Tutti estranei alle accuse ma meglio spostare il proceso da un'altra parte

27 ottobre 2005

E' stato scoperto e adesso è tangibile, come dire, tintinnate, e non più tracce scritte nelle carte dell'indagine.
Stiamo parlando del ''tesoro'' dell'inchiesta Mediaset (sulla compravendita dalle majors Usa di diritti cine-tv da parte di Fininvest/Mediaset nel 1988-1999). Oltre 140 milioni di franchi svizzeri, equivalente a quasi 100 milioni di euro (circa 200 miliardi di lire), in cinque conti correnti nelle banche di Manno, paesino vicino a Lugano, nella ''Svizzera italiana''.
E' il più grande sequestro di denaro mai eseguito all'estero per un'indagine italiana (il ''tesoro'' è stato localizzato dalle rogatorie presso la locale agenzia dell'Ubs), che formalmente giace su conti (personali o delle società offshore Wiltshire Trading e Harmony Gold) del 75enne produttore cinematografico californiano di origine egiziana Farouk ''Frank'' Agrama.

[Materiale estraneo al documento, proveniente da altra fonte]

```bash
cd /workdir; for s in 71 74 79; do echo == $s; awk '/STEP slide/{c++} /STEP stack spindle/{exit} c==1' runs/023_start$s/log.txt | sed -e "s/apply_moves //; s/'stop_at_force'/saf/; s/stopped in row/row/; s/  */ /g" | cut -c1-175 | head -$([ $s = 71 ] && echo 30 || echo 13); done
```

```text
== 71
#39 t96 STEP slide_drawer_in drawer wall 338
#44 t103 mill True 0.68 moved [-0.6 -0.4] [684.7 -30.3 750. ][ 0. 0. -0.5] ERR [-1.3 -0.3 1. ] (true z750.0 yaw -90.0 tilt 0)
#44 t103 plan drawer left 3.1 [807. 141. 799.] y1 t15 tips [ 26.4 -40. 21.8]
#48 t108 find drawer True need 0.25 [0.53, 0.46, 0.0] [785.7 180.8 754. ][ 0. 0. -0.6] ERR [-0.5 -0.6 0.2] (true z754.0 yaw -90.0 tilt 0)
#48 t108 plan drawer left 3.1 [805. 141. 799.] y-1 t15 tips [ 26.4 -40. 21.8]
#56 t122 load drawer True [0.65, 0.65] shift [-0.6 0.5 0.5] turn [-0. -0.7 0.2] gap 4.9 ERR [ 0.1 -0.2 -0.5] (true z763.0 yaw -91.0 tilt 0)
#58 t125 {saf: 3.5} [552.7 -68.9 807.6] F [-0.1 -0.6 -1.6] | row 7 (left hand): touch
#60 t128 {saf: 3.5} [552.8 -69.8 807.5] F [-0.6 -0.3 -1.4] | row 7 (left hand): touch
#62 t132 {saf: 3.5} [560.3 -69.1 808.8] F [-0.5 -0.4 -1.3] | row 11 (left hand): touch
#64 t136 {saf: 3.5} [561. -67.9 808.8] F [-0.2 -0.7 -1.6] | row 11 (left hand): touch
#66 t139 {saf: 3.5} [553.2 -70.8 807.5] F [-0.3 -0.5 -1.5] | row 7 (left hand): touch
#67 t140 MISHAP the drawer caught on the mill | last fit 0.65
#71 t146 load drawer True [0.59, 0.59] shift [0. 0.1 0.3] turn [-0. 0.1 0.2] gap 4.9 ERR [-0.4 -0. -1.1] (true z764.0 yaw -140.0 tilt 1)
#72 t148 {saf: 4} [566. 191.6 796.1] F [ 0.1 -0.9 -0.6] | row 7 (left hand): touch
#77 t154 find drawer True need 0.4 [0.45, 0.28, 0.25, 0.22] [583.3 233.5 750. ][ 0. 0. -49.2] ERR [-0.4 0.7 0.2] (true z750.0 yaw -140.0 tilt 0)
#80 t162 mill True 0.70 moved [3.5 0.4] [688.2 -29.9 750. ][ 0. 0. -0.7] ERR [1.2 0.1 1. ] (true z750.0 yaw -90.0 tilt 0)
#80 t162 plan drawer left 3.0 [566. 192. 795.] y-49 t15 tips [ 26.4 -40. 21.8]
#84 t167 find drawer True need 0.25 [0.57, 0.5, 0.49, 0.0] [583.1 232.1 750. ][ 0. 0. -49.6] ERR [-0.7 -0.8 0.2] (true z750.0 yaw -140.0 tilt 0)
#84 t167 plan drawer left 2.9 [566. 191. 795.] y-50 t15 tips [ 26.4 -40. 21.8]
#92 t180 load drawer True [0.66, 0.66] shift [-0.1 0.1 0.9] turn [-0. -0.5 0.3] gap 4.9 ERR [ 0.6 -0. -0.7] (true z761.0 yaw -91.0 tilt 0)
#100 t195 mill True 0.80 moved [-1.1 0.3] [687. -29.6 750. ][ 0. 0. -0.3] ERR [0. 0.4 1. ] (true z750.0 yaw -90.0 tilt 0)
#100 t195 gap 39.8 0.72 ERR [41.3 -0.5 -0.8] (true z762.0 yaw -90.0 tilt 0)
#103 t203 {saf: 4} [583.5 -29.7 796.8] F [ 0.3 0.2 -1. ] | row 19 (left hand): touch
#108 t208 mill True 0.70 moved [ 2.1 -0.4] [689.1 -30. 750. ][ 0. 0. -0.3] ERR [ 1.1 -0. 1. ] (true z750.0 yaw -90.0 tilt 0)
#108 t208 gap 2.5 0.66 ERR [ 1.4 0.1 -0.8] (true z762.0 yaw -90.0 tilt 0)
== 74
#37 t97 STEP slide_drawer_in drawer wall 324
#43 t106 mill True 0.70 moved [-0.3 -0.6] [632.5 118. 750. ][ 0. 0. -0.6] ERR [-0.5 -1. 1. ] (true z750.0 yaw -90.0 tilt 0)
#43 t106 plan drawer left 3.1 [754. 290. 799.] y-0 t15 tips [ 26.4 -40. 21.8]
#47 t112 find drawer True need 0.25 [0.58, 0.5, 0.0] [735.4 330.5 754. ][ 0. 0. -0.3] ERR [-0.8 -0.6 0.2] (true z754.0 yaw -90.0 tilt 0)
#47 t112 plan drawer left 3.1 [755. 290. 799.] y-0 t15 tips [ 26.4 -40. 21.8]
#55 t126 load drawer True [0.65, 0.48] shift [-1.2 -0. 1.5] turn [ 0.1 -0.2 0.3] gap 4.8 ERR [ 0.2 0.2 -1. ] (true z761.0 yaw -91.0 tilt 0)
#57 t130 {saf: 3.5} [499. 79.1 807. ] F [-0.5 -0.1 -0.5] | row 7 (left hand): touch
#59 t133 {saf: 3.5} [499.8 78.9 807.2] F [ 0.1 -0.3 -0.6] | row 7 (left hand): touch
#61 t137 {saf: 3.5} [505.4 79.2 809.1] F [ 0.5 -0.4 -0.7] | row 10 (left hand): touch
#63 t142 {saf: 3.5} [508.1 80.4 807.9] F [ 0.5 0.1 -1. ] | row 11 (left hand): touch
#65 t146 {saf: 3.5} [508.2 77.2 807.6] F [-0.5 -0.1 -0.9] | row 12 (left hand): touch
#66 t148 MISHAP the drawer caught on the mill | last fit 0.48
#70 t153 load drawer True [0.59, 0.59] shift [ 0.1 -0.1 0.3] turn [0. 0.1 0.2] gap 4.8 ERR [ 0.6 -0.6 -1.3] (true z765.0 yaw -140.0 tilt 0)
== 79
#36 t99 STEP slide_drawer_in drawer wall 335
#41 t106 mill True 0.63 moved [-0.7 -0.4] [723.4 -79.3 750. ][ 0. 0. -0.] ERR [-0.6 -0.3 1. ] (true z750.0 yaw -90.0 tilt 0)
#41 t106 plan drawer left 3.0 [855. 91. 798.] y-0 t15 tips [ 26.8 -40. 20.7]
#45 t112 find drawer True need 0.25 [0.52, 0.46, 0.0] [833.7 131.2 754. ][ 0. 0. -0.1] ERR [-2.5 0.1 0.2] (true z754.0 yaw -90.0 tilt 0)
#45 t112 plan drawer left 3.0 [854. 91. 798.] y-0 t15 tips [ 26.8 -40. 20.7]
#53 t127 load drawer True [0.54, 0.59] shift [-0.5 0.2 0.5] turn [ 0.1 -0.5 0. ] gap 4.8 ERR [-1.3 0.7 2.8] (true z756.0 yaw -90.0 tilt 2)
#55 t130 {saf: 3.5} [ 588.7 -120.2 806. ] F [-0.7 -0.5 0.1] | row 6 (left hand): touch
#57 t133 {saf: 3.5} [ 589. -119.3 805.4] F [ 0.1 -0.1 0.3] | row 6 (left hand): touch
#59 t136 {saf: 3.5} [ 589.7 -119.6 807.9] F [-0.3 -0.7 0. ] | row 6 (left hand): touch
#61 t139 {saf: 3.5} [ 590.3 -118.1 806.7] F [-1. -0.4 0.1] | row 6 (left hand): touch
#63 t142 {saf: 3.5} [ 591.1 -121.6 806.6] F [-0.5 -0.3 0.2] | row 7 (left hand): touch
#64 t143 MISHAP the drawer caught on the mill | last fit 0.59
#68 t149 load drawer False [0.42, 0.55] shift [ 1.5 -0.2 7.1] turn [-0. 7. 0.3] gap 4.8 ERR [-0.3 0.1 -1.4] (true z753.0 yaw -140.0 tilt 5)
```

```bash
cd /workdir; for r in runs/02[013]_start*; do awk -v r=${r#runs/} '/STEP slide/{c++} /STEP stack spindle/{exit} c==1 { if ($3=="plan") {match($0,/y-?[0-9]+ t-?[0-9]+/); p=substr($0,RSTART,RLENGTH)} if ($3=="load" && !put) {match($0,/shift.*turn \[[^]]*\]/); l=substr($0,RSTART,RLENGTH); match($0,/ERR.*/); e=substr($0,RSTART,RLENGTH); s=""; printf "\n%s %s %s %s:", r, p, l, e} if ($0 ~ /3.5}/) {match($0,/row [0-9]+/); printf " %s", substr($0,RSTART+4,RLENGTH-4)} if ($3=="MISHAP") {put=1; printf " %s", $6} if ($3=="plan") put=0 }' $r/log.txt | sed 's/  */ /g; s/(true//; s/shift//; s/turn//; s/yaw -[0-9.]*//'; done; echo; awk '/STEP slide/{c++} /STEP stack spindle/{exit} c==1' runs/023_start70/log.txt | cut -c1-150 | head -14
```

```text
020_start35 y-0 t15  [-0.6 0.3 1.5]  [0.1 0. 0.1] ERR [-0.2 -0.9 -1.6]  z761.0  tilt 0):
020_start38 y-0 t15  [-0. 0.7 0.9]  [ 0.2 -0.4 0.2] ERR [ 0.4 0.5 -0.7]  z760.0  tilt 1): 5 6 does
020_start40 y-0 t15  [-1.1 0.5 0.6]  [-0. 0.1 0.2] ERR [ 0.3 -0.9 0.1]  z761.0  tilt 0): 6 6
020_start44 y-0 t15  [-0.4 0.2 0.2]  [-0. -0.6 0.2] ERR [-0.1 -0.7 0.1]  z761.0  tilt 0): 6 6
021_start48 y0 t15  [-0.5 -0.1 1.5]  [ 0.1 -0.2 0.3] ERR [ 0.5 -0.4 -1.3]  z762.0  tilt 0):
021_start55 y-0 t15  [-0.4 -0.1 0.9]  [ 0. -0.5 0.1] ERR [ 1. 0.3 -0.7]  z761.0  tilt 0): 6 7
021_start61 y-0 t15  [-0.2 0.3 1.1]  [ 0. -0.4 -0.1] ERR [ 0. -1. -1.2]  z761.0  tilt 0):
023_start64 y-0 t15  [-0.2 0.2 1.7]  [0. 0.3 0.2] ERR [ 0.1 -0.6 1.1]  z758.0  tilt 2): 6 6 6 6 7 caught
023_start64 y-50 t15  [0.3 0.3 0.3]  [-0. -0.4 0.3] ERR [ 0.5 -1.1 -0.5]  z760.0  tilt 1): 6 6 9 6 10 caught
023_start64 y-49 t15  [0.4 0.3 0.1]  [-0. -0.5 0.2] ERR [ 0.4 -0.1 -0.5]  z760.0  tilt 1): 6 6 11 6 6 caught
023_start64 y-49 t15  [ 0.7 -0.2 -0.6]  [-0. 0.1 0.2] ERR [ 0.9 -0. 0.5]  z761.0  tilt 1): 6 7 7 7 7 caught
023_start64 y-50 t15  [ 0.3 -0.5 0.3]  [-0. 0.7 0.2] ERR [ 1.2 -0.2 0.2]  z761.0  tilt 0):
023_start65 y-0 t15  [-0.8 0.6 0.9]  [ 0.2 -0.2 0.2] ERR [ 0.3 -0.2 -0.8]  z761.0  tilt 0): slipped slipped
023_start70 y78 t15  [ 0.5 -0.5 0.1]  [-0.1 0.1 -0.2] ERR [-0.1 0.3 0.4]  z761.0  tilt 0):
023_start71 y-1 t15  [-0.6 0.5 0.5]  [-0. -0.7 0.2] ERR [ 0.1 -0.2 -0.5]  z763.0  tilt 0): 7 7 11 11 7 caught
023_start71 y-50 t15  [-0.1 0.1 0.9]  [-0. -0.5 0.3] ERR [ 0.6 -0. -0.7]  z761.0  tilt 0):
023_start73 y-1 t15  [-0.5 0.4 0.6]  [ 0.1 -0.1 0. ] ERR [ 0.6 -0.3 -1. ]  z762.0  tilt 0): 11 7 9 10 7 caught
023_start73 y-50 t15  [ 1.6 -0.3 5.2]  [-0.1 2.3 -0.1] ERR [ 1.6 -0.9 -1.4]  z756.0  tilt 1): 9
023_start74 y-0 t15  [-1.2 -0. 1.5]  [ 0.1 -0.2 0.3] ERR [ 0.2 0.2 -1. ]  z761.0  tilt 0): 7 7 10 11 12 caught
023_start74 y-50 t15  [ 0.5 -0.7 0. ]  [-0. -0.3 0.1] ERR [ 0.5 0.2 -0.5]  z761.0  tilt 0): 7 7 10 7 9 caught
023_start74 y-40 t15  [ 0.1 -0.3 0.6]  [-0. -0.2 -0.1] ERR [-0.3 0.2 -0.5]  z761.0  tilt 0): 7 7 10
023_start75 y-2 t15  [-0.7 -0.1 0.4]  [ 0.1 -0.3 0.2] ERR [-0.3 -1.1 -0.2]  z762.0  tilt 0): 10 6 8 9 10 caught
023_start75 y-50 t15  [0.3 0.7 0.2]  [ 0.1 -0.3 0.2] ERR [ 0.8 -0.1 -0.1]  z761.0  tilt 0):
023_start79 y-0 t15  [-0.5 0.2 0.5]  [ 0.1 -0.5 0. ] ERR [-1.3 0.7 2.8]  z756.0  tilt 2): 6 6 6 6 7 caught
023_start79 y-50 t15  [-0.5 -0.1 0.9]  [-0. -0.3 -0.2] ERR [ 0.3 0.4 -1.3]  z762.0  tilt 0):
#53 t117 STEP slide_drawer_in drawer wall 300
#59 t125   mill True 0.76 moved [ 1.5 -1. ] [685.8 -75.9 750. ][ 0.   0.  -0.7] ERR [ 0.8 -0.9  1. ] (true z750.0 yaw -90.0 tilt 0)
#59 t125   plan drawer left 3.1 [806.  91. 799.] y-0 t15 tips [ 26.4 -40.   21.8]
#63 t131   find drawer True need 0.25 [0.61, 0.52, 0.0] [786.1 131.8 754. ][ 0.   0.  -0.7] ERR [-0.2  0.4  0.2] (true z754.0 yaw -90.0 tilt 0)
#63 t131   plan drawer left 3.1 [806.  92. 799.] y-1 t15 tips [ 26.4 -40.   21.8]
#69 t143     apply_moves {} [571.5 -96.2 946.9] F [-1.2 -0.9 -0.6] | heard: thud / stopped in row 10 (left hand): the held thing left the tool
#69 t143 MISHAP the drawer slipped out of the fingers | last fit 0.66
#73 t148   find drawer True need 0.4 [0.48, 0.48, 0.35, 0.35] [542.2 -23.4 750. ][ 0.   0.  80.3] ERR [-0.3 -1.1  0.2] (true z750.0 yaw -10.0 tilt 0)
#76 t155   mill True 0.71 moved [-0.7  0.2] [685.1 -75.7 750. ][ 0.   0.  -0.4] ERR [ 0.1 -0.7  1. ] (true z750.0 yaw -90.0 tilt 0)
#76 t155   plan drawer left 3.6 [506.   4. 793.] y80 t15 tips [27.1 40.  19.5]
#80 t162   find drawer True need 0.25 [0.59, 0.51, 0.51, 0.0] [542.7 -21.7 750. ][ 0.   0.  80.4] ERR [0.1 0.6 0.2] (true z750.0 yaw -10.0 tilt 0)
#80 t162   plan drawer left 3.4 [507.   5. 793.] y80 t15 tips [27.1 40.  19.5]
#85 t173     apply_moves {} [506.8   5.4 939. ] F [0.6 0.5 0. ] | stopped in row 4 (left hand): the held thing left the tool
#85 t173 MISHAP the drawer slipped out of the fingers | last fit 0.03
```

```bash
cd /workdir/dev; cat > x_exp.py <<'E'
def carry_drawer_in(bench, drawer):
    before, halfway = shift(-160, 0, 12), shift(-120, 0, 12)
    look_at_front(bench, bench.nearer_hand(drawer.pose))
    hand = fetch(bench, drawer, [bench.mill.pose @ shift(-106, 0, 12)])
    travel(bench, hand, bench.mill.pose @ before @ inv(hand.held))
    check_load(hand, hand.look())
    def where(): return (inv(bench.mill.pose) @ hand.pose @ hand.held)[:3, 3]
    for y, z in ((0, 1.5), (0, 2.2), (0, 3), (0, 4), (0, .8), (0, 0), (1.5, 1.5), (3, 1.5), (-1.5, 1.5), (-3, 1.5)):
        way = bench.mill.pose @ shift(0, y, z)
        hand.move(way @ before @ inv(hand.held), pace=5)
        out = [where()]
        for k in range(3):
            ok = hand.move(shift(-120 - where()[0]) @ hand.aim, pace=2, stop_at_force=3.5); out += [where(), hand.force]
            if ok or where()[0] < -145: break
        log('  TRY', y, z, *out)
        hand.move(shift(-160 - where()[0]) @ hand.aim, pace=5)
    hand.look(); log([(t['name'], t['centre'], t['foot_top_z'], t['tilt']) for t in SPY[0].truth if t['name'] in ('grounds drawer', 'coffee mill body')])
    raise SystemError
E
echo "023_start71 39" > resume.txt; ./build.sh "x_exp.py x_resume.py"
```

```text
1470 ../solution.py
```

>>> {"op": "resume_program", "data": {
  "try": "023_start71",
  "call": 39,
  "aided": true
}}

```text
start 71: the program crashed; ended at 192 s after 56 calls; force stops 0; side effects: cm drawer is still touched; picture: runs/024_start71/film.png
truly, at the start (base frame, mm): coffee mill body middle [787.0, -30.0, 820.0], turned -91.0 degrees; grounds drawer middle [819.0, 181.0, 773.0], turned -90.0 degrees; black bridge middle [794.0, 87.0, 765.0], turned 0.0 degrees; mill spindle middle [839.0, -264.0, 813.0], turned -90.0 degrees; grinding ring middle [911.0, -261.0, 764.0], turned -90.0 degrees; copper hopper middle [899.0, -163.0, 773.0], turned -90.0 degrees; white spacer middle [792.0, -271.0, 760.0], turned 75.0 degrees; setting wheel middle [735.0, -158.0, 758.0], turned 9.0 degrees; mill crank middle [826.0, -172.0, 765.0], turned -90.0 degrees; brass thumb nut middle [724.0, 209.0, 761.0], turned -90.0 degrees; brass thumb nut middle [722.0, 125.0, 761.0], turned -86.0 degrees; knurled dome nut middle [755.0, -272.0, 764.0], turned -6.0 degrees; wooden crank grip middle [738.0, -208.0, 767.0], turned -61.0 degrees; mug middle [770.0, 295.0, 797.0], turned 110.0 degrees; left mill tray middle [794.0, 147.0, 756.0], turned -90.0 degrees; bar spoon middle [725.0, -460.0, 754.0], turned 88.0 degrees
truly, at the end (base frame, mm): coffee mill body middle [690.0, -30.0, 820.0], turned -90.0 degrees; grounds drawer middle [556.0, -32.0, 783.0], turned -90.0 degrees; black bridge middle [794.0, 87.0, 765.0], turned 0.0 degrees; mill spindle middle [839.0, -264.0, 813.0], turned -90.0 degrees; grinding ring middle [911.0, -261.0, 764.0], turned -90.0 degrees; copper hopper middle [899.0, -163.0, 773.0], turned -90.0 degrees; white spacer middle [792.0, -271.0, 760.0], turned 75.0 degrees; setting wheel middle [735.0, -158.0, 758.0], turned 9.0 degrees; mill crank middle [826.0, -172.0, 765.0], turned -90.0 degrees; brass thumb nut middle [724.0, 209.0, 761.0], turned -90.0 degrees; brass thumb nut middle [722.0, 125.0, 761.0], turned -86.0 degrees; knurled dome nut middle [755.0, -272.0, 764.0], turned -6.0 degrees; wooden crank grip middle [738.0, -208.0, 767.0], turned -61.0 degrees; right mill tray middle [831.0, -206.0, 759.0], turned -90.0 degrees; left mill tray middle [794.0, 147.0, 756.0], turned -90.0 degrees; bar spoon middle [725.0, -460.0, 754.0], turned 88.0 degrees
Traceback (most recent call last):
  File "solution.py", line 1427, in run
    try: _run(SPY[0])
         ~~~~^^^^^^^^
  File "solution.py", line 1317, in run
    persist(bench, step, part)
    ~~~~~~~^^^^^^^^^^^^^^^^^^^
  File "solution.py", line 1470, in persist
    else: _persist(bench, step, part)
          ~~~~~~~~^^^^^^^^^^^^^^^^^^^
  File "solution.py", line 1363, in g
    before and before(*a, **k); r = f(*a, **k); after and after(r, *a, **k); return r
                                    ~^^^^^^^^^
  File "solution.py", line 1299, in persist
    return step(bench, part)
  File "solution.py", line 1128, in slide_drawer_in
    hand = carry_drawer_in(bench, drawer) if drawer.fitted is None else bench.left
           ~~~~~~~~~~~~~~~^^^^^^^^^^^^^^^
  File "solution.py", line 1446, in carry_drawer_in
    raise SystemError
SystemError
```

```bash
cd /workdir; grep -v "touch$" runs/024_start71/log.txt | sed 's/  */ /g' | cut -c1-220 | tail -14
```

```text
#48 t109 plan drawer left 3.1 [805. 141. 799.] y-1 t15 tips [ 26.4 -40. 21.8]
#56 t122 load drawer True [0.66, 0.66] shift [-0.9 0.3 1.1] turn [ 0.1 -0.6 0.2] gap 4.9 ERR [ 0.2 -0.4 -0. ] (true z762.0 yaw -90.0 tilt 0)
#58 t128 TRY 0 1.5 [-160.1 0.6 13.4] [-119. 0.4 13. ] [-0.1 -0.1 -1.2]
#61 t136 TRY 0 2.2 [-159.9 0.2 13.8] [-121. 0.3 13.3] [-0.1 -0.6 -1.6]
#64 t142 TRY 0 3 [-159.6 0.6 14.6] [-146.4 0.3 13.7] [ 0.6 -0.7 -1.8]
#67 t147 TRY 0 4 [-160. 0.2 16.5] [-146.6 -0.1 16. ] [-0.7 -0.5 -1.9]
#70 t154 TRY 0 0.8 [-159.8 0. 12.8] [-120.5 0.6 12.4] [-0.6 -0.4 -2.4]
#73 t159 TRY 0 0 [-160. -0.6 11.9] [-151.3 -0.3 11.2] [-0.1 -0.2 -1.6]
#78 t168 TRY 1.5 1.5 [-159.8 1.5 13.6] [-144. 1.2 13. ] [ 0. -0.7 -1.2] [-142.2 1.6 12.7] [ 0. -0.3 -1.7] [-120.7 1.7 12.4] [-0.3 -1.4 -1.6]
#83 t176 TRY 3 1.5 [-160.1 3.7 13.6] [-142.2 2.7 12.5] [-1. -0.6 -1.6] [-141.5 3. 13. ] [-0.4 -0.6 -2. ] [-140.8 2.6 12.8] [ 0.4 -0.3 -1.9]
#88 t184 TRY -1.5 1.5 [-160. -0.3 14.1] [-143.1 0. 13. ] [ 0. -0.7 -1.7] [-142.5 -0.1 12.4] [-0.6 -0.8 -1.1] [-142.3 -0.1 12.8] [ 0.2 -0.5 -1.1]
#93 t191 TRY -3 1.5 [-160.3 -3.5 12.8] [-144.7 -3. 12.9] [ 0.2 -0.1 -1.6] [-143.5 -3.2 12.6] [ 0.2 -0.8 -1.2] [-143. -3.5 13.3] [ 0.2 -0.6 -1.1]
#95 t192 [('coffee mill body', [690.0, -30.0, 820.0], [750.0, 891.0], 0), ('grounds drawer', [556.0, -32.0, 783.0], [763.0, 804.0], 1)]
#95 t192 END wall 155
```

Compito della giustizia italiana adesso è quello di capire (e qui sta il busillis) se questa montagna di soldi appartenga ad Agrama, in quanto ''socio occulto'' di Silvio Berlusconi - come ipotizza la Procura di Milano che di entrambi in marzo ha chiesto il processo per appropriazione indebita di almeno 170 milioni di dollari -, e ''pompati'' dalle casse del Biscione a forza di ricarichi nelle fittizie compravendite di diritti tv intermediate da Agrama; oppure se il ''tesoro'' appartenga come patrimonio personale ad Agrama in quanto artefice di una colossale ''cresta'' ai danni proprio delle casse Mediaset, eventualità che richiede la necessaria complicità di alti dirigenti Fininvest/Mediaset e con il rischio collaterale di fare di Agrama un maxievasore agli occhi del poco indulgente fisco americano.

L'avvocato italiano di ''Frank'' Agrama, Astolfo Di Amato, riassume la scoperta pragmaticamente: ''O il reato c'è per tutti e due o non c'è per nessuno''.
Secondo la difesa di Agrama, comunque, checché se ne dica, i soldoni congelati ''sono disponibilità personali, sue e di sue società''. Guadagni, insomma, leggittimamente guadagnati. ''Agrama 'socio occulto' di Berlusconi? L'accusa lo presenta quasi fosse un fantoccio, ma non è così: siamo tranquilli, quello che Agrama ha guadagnato se l'è messo in tasca''.

Cade invece dalle nuvole, alla notizia del sequestro, l'avvocato di Berlusconi, Niccolò Ghedini: ''Un nuovo sequestro? Lo ignoro''. L'avvocato Ghedini però una settimana addietro, nel ribadirne l'estraneità, aveva aggiunto un ''casomai'': ''Agrama non è mai stato socio di Berlusconi, né mai gli ha retrocesso denaro. Casomai, se fosse vero l'assunto accusatorio nei confronti di Agrama, proprio Fininvest, Mediaset e Berlusconi sarebbero i danneggiati da manovre finanziarie a loro totale insaputa''.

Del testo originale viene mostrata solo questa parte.